US Open: Serena Williams’ party continues after first round win over Danka Kovinic | Tennis News
New York celebrated Serena Williams’ career wildly on Monday night but the party wasn’t over thanks to her first-round win over Danka Kovinic.
Williams announced earlier this month that the US Open will most likely be her last, ending a 27-year career that has seen her transcendence in tennis.
But the 40-year-old is first and foremost a huge competitor and she secured at least one more night in the lights with a 6-3 6-3 win, with second seed Estonia Anett Kontaveit now waiting on the flank after she overcame Jaqueline Cristian 6-3 6-0.
A record crowd came to pay tribute to Williams, and the noise grew louder as a clip was voiced by Queen Latifah playing six of Williams’ singles titles at Flushing Meadows.
Then the woman came out, wearing a designer dress and shoes studded with diamonds, crystals, and gold.

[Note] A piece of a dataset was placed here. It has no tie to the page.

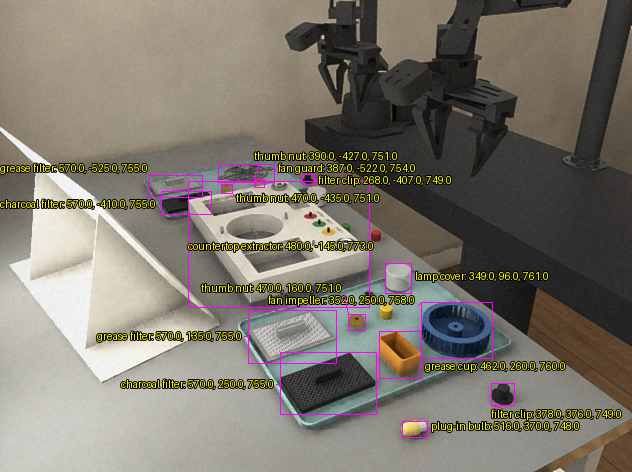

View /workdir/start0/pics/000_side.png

“I think when I walked out, the reception was really overwhelming,” she said afterward.
“It’s so big and I can feel it in my chest. It’s a really good feeling. It’s a feeling I’ll never forget. It means a lot to me.”
Williams has only won a singles match since last spring’s French Open, but Kovinic hasn’t been in great form either, having lost five games before that.
Nerves are evident in both, especially in the initial double-fault form, but, with a wall of noise welcoming every Williams winner, she sets out to give the crowd the good vibes. what they want.
She’s definitely moved better than she lost to Emma Raducanu in Cincinnati earlier this month, and her serves as well as her touchdowns increased as the game ended.
The second set, while not the classic Williams, is an indication that this lead lap may still have some way to go as she sets up a clash with Kontaveit on Wednesday.
In Cincinnati, Williams walked straight out of court, dodging the celebration that had been planned for her, but here she was able to embrace the moment as a post-match ceremony that saw the Her homage by Billie Jean King and Oprah Winfrey.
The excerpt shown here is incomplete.